CONTACT: Dan Brannen, Esq.
 814-364-2292
 
FOR IMMEDIATE RELEASE
 Chambersburg (11/2) - Judge John Walker, the President Judge of the Franklin/Fulton County Court of Common Pleas, 39th Judicial District, recently issued a ruling that upholds a Township's authority to prohibit corporate involvement in farming; in response to a preliminary legal challenge filed by agribusiness interests. Similar local Ordinances that prohibit the creation of corporate factory farms have been adopted by a dozen Township governments in five different Counties across Pennsylvania.
 
President Judge Walker issued his opinion in the case known as Leese v. Belfast Township, Civ. No. 304-2001-C (2001), in which agribusiness interests filed a lawsuit against the Belfast Township Board of Supervisors in Fulton County, Pennsylvania, seeking to overturn several Ordinances adopted by the Supervisors.
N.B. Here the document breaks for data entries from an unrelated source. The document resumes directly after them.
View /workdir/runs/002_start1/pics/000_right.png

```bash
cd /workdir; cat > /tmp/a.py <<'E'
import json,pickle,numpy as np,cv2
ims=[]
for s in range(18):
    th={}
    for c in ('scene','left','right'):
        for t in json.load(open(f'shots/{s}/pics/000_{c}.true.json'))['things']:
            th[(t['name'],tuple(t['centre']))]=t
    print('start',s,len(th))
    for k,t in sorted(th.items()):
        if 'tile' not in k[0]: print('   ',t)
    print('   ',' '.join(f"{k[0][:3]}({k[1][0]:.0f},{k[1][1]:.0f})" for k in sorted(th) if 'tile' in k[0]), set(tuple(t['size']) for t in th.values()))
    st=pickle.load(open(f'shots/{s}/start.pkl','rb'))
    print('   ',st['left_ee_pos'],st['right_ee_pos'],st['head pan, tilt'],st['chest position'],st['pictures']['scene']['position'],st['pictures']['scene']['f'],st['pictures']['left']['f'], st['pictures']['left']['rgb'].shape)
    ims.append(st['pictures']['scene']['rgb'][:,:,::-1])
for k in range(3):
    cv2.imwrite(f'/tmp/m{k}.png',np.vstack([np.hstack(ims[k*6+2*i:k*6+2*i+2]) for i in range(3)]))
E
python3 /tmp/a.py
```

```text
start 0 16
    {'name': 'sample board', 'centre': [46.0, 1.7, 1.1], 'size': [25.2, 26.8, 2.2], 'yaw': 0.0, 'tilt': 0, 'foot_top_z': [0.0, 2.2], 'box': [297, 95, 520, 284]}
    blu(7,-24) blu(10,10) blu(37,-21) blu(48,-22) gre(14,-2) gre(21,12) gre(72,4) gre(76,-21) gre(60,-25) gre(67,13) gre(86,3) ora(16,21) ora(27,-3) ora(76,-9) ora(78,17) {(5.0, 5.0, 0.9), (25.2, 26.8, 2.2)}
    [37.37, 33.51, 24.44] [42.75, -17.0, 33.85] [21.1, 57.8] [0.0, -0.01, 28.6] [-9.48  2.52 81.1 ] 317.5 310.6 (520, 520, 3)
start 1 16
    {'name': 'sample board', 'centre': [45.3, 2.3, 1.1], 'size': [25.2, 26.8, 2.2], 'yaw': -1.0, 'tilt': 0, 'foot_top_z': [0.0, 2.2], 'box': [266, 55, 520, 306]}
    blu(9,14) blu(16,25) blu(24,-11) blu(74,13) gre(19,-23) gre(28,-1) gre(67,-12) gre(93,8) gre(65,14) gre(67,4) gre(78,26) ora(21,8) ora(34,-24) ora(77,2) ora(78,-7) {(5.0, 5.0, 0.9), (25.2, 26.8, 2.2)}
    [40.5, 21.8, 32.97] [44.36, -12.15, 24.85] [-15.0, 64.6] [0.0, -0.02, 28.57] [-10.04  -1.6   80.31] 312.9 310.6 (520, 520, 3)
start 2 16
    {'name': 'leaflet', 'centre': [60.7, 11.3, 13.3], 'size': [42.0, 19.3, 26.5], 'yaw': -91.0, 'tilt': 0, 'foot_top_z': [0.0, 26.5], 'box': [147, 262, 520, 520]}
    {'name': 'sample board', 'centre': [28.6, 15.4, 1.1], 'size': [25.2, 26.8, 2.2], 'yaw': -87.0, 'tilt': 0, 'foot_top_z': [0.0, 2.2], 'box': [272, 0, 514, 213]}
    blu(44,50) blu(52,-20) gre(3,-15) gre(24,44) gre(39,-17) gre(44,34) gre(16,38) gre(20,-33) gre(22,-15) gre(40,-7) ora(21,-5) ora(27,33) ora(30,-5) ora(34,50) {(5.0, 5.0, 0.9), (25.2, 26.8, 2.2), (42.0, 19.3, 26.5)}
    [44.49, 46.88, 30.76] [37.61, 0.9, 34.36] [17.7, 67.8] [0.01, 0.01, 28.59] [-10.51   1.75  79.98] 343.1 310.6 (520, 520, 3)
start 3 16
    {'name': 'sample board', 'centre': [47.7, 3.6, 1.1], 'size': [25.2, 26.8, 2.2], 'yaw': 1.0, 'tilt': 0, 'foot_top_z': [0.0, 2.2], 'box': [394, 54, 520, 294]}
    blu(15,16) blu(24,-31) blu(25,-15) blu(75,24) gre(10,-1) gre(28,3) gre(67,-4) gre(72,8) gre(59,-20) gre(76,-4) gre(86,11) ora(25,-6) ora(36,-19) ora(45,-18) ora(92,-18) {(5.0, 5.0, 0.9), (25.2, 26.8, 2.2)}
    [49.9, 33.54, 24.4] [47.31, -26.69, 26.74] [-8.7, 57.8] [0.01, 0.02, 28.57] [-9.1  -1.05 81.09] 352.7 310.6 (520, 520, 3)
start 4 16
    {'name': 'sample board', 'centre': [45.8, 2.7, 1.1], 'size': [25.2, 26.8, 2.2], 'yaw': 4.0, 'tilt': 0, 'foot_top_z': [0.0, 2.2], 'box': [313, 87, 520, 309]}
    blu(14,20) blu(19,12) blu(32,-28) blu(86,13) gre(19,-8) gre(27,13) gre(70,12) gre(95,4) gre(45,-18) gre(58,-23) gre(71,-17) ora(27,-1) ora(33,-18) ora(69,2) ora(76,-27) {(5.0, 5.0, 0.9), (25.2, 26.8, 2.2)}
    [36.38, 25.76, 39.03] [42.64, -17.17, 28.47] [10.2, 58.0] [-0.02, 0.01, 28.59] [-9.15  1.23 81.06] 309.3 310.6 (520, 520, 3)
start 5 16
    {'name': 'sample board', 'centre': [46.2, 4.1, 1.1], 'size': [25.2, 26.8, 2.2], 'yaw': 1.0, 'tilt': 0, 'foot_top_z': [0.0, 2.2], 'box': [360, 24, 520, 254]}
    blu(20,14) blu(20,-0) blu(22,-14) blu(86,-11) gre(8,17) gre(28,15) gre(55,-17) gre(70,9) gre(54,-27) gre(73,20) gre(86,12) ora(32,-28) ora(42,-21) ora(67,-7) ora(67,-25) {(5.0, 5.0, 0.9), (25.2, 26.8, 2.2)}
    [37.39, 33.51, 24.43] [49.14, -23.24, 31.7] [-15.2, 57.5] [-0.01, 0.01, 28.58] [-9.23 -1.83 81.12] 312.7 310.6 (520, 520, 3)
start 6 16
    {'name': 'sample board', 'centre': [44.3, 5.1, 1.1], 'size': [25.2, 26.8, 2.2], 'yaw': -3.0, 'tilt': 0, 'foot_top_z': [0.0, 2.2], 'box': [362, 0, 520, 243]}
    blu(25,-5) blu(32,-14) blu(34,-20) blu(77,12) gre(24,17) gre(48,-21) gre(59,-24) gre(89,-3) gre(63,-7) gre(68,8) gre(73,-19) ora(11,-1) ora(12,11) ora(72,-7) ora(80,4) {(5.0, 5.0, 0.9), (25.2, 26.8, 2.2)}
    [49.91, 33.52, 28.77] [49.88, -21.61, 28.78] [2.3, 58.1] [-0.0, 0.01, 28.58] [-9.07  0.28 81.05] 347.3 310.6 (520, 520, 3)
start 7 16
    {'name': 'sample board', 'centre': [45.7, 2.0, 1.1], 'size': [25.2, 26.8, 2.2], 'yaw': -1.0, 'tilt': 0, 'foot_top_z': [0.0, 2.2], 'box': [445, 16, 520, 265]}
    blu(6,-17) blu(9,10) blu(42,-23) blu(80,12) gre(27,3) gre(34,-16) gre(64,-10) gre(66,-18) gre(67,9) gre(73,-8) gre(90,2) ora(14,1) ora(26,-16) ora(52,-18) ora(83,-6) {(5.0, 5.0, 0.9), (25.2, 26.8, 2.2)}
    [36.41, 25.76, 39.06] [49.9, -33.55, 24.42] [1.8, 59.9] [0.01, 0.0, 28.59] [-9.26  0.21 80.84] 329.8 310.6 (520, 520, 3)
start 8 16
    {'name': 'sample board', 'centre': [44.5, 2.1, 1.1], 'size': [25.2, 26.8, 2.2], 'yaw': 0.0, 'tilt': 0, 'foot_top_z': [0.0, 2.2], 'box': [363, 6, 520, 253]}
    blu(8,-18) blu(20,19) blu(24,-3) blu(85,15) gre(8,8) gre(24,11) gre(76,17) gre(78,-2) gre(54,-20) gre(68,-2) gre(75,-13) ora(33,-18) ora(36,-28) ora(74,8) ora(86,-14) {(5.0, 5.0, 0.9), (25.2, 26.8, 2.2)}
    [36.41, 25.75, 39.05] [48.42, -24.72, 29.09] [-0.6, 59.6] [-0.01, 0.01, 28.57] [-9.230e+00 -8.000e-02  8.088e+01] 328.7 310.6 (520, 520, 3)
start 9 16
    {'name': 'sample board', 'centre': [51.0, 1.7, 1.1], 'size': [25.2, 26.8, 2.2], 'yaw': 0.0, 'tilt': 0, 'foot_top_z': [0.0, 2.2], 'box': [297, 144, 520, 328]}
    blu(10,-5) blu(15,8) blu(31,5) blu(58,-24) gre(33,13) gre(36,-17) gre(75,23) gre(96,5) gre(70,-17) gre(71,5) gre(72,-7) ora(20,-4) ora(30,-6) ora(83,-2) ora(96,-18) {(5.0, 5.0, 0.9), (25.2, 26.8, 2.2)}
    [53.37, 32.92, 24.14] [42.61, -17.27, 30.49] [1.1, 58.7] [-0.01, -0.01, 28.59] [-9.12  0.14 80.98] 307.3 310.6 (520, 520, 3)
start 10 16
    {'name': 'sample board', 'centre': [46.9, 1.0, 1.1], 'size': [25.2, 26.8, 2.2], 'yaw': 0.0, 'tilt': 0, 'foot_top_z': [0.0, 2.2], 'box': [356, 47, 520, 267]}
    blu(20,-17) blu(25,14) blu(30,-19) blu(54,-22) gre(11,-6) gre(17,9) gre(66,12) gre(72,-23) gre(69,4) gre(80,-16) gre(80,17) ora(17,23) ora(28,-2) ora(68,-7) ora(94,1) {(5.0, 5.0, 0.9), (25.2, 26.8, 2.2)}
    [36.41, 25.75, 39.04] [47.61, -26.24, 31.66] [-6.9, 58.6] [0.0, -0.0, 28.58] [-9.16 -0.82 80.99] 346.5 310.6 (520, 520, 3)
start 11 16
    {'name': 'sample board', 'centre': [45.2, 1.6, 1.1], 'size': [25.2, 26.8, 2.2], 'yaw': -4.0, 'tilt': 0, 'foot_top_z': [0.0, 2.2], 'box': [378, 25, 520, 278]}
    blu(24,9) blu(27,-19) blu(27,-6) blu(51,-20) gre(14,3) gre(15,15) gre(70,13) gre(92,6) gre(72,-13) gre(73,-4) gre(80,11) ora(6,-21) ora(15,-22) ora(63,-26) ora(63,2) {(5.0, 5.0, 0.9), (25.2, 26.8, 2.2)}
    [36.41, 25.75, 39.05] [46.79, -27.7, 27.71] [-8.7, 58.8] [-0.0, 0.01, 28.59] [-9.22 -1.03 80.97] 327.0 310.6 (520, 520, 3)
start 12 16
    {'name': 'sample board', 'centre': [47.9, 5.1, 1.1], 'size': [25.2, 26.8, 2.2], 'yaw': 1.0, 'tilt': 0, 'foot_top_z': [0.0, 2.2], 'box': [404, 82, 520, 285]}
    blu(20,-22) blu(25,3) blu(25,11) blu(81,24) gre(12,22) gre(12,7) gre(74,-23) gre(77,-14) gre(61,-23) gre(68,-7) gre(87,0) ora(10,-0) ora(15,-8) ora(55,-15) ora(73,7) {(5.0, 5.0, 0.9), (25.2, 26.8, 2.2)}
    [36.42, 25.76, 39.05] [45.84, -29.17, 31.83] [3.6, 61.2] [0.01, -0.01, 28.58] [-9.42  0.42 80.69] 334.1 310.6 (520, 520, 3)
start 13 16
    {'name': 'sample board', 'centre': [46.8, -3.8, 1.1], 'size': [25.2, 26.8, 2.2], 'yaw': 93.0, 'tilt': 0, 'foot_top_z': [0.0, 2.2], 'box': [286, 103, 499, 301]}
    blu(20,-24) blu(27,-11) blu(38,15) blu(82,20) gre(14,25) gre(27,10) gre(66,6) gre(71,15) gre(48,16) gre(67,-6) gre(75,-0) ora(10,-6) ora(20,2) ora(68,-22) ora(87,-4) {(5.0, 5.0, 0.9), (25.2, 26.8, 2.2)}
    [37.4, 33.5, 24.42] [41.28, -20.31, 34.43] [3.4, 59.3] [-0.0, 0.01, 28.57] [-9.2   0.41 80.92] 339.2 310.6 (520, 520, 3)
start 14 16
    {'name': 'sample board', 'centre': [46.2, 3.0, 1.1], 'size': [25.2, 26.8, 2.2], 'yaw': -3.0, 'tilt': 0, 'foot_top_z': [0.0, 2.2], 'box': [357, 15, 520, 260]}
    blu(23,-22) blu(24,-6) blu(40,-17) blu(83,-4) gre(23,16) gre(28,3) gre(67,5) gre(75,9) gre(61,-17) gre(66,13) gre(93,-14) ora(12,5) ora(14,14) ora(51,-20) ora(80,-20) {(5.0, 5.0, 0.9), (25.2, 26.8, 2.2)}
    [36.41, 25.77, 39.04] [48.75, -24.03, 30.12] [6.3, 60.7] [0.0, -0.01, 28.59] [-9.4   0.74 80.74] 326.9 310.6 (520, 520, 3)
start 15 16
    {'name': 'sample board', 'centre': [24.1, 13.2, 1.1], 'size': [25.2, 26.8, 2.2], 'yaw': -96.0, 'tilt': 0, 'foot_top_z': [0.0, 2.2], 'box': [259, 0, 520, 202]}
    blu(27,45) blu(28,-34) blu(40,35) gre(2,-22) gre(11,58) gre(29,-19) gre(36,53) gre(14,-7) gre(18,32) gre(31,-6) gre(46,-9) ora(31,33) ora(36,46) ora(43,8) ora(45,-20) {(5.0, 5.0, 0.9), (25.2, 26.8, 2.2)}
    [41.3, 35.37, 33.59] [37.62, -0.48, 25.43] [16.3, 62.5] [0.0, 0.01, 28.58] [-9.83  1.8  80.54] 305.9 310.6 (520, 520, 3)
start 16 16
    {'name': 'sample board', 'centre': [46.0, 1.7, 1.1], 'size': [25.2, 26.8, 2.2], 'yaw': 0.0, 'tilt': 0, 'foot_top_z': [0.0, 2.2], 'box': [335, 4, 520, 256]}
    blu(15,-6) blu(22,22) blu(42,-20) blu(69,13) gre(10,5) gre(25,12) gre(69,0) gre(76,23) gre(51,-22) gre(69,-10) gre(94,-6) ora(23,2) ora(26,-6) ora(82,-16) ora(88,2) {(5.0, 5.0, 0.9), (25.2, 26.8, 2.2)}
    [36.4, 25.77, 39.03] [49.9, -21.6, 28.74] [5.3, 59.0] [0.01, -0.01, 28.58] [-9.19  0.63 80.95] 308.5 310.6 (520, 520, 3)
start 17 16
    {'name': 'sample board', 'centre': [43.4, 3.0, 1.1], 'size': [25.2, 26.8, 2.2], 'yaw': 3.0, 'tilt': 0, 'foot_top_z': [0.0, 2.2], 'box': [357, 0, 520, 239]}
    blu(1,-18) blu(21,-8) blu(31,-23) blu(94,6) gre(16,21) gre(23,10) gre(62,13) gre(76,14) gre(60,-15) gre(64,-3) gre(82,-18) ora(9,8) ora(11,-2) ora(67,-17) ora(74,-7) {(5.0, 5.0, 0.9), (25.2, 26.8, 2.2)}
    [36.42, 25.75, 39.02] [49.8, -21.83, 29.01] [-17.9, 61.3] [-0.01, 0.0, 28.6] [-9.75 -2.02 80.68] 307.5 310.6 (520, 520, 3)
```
As part of their challenge, the agribusiness plaintiffs filed a summary judgment motion, asking the Court to rule that the "anti-corporate farming" law and other Ordinances were "void as a matter of law."
 
In support of that request, the agribusiness plaintiffs argued that the Township government lacked the legal authority to adopt the Ordinances, that the State Corporations Code preempted the Ordinances, and that the Commerce Clause of the U.S. Constitution, and provisions in the Pennsylvania Constitution, prohibited the Township from adopting the Ordinances.
 
The County Court of Common Pleas rejected each of those arguments, denying the plaintiffs' motion for summary judgment, and declaring that the "plaintiffs have failed to prove that they are entitled to judgment as a matter of law."
 
As noted by the Court, "during the mid-1990's, people living in and around Belfast Township became concerned" about the economic, cultural, and environmental harms that could be caused by corporate factory farms. Close to half of all of the Township governments in Fulton County responded to those concerns by adopting local Ordinances that ban corporate involvement in farming.
 
As a result of those Ordinances, agribusiness corporations in Pennsylvania used the Courts and the State legislature in attempts to nullify them. The judicial response focused on the Belfast Township case, and the legislative response focused on House Bill 1646, known as the "ACRE" legislation, which now authorizes the State Attorney General to sue Township governments who have "exceeded their authority" under the law by attempting to control corporate farming within their jurisdiction.